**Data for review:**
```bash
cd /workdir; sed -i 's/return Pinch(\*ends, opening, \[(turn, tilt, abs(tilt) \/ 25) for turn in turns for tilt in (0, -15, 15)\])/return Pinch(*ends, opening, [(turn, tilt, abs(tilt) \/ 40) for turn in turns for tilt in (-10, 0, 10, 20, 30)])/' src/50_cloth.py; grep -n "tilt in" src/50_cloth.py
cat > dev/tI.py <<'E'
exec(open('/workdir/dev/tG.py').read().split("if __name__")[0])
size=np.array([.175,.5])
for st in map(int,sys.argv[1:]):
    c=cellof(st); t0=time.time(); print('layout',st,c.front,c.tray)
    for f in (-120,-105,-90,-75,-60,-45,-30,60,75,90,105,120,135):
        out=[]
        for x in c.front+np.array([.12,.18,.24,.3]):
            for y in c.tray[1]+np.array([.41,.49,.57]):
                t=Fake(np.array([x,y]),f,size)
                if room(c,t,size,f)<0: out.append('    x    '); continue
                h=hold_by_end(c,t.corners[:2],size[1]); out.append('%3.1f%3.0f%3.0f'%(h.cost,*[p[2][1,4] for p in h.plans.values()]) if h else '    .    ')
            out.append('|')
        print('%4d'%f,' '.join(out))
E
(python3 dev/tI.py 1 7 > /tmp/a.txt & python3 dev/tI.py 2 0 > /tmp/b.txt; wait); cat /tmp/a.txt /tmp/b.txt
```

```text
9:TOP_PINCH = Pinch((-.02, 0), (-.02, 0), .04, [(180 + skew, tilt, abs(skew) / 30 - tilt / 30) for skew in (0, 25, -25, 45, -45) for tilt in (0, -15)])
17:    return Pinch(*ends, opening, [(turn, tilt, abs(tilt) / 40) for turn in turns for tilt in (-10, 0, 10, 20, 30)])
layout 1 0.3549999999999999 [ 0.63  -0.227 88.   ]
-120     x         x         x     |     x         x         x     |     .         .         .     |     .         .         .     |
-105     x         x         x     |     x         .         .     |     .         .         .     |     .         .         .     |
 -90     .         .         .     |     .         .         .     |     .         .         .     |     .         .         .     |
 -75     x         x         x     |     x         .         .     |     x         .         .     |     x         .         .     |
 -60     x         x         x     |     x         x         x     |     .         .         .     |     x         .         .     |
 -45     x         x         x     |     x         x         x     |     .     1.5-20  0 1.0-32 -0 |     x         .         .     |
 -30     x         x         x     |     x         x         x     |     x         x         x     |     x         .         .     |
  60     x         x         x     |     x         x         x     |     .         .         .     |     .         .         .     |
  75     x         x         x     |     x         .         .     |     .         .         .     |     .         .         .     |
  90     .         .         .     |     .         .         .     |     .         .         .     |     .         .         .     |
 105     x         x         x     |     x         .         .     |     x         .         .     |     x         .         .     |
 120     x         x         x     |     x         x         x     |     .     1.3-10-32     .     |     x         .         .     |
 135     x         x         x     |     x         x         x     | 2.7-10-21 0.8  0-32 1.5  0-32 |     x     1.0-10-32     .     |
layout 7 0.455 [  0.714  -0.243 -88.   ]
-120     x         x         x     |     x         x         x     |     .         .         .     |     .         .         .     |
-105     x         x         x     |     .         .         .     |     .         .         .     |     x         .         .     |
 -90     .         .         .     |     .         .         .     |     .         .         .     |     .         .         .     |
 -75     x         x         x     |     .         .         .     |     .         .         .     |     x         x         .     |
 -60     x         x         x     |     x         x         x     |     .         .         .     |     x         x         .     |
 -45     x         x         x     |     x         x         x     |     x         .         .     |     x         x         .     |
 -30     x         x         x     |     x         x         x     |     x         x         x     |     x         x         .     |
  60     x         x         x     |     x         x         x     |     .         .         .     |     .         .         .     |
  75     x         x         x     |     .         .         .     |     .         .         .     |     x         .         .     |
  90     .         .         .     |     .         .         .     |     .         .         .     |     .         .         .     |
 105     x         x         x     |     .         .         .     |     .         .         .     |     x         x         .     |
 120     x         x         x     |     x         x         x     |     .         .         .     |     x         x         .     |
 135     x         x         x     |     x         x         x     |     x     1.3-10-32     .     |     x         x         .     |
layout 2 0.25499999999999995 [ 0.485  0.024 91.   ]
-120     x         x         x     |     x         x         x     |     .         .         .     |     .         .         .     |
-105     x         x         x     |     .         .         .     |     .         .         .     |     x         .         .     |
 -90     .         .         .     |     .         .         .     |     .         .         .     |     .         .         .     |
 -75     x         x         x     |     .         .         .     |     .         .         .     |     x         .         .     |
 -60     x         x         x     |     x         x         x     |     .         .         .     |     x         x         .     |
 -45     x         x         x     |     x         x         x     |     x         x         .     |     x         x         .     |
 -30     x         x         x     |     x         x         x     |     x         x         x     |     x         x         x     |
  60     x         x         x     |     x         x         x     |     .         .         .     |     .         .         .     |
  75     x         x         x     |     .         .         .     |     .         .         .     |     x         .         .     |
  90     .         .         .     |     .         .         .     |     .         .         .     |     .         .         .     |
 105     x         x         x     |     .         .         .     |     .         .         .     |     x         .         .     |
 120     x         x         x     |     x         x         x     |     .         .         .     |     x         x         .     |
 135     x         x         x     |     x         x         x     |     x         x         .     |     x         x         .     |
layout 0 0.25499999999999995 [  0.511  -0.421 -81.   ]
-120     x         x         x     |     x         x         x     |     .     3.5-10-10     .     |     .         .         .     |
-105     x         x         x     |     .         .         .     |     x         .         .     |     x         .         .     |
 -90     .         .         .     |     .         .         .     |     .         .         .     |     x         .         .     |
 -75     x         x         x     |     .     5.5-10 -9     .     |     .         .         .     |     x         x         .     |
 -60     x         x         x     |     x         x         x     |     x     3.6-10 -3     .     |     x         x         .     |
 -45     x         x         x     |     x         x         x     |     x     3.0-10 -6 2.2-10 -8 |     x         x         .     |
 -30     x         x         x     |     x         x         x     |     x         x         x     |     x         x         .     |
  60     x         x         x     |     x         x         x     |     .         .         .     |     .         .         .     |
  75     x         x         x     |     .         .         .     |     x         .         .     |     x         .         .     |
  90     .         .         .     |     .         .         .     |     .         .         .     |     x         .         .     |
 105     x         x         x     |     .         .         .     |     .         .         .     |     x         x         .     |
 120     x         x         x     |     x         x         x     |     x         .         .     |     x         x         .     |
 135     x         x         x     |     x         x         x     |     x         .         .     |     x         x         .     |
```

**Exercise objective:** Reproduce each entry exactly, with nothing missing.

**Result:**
```bash
cd /workdir; sed -i 's/return Pinch(\*ends, opening, \[(turn, tilt, abs(tilt) \/ 25) for turn in turns for tilt in (0, -15, 15)\])/return Pinch(*ends, opening, [(turn, tilt, abs(tilt) \/ 40) for turn in turns for tilt in (-10, 0, 10, 20, 30)])/' src/50_cloth.py; grep -n "tilt in" src/50_cloth.py
cat > dev/tI.py <<'E'
exec(open('/workdir/dev/tG.py').read().split("if __name__")[0])
size=np.array([.175,.5])
for st in map(int,sys.argv[1:]):
    c=cellof(st); t0=time.time(); print('layout',st,c.front,c.tray)
    for f in (-120,-105,-90,-75,-60,-45,-30,60,75,90,105,120,135):
        out=[]
        for x in c.front+np.array([.12,.18,.24,.3]):
            for y in c.tray[1]+np.array([.41,.49,.57]):
                t=Fake(np.array([x,y]),f,size)
                if room(c,t,size,f)<0: out.append('    x    '); continue
                h=hold_by_end(c,t.corners[:2],size[1]); out.append('%3.1f%3.0f%3.0f'%(h.cost,*[p[2][1,4] for p in h.plans.values()]) if h else '    .    ')
            out.append('|')
        print('%4d'%f,' '.join(out))
E
(python3 dev/tI.py 1 7 > /tmp/a.txt & python3 dev/tI.py 2 0 > /tmp/b.txt; wait); cat /tmp/a.txt /tmp/b.txt
```

```text
9:TOP_PINCH = Pinch((-.02, 0), (-.02, 0), .04, [(180 + skew, tilt, abs(skew) / 30 - tilt / 30) for skew in (0, 25, -25, 45, -45) for tilt in (0, -15)])
17:    return Pinch(*ends, opening, [(turn, tilt, abs(tilt) / 40) for turn in turns for tilt in (-10, 0, 10, 20, 30)])
layout 1 0.3549999999999999 [ 0.63  -0.227 88.   ]
-120     x         x         x     |     x         x         x     |     .         .         .     |     .         .         .     |
-105     x         x         x     |     x         .         .     |     .         .         .     |     .         .         .     |
 -90     .         .         .     |     .         .         .     |     .         .         .     |     .         .         .     |
 -75     x         x         x     |     x         .         .     |     x         .         .     |     x         .         .     |
 -60     x         x         x     |     x         x         x     |     .         .         .     |     x         .         .     |
 -45     x         x         x     |     x         x         x     |     .     1.5-20  0 1.0-32 -0 |     x         .         .     |
 -30     x         x         x     |     x         x         x     |     x         x         x     |     x         .         .     |
  60     x         x         x     |     x         x         x     |     .         .         .     |     .         .         .     |
  75     x         x         x     |     x         .         .     |     .         .         .     |     .         .         .     |
  90     .         .         .     |     .         .         .     |     .         .         .     |     .         .         .     |
 105     x         x         x     |     x         .         .     |     x         .         .     |     x         .         .     |
 120     x         x         x     |     x         x         x     |     .     1.3-10-32     .     |     x         .         .     |
 135     x         x         x     |     x         x         x     | 2.7-10-21 0.8  0-32 1.5  0-32 |     x     1.0-10-32     .     |
layout 7 0.455 [  0.714  -0.243 -88.   ]
-120     x         x         x     |     x         x         x     |     .         .         .     |     .         .         .     |
-105     x         x         x     |     .         .         .     |     .         .         .     |     x         .         .     |
 -90     .         .         .     |     .         .         .     |     .         .         .     |     .         .         .     |
 -75     x         x         x     |     .         .         .     |     .         .         .     |     x         x         .     |
 -60     x         x         x     |     x         x         x     |     .         .         .     |     x         x         .     |
 -45     x         x         x     |     x         x         x     |     x         .         .     |     x         x         .     |
 -30     x         x         x     |     x         x         x     |     x         x         x     |     x         x         .     |
  60     x         x         x     |     x         x         x     |     .         .         .     |     .         .         .     |
  75     x         x         x     |     .         .         .     |     .         .         .     |     x         .         .     |
  90     .         .         .     |     .         .         .     |     .         .         .     |     .         .         .     |
 105     x         x         x     |     .         .         .     |     .         .         .     |     x         x         .     |
 120     x         x         x     |     x         x         x     |     .         .         .     |     x         x         .     |
 135     x         x         x     |     x         x         x     |     x     1.3-10-32     .     |     x         x         .     |
layout 2 0.25499999999999995 [ 0.485  0.024 91.   ]
-120     x         x         x     |     x         x         x     |     .         .         .     |     .         .         .     |
-105     x         x         x     |     .         .         .     |     .         .         .     |     x         .         .     |
 -90     .         .         .     |     .         .         .     |     .         .         .     |     .         .         .     |
 -75     x         x         x     |     .         .         .     |     .         .         .     |     x         .         .     |
 -60     x         x         x     |     x         x         x     |     .         .         .     |     x         x         .     |
 -45     x         x         x     |     x         x         x     |     x         x         .     |     x         x         .     |
 -30     x         x         x     |     x         x         x     |     x         x         x     |     x         x         x     |
  60     x         x         x     |     x         x         x     |     .         .         .     |     .         .         .     |
  75     x         x         x     |     .         .         .     |     .         .         .     |     x         .         .     |
  90     .         .         .     |     .         .         .     |     .         .         .     |     .         .         .     |
 105     x         x         x     |     .         .         .     |     .         .         .     |     x         .         .     |
 120     x         x         x     |     x         x         x     |     .         .         .     |     x         x         .     |
 135     x         x         x     |     x         x         x     |     x         x         .     |     x         x         .     |
layout 0 0.25499999999999995 [  0.511  -0.421 -81.   ]
-120     x         x         x     |     x         x         x     |     .     3.5-10-10     .     |     .         .         .     |
-105     x         x         x     |     .         .         .     |     x         .         .     |     x         .         .     |
 -90     .         .         .     |     .         .         .     |     .         .         .     |     x         .         .     |
 -75     x         x         x     |     .     5.5-10 -9     .     |     .         .         .     |     x         x         .     |
 -60     x         x         x     |     x         x         x     |     x     3.6-10 -3     .     |     x         x         .     |
 -45     x         x         x     |     x         x         x     |     x     3.0-10 -6 2.2-10 -8 |     x         x         .     |
 -30     x         x         x     |     x         x         x     |     x         x         x     |     x         x         .     |
  60     x         x         x     |     x         x         x     |     .         .         .     |     .         .         .     |
  75     x         x         x     |     .         .         .     |     x         .         .     |     x         .         .     |
  90     .         .         .     |     .         .         .     |     .         .         .     |     x         .         .     |
 105     x         x         x     |     .         .         .     |     .         .         .     |     x         x         .     |
 120     x         x         x     |     x         x         x     |     x         .         .     |     x         x         .     |
 135     x         x         x     |     x         x         x     |     x         .         .     |     x         x         .     |
```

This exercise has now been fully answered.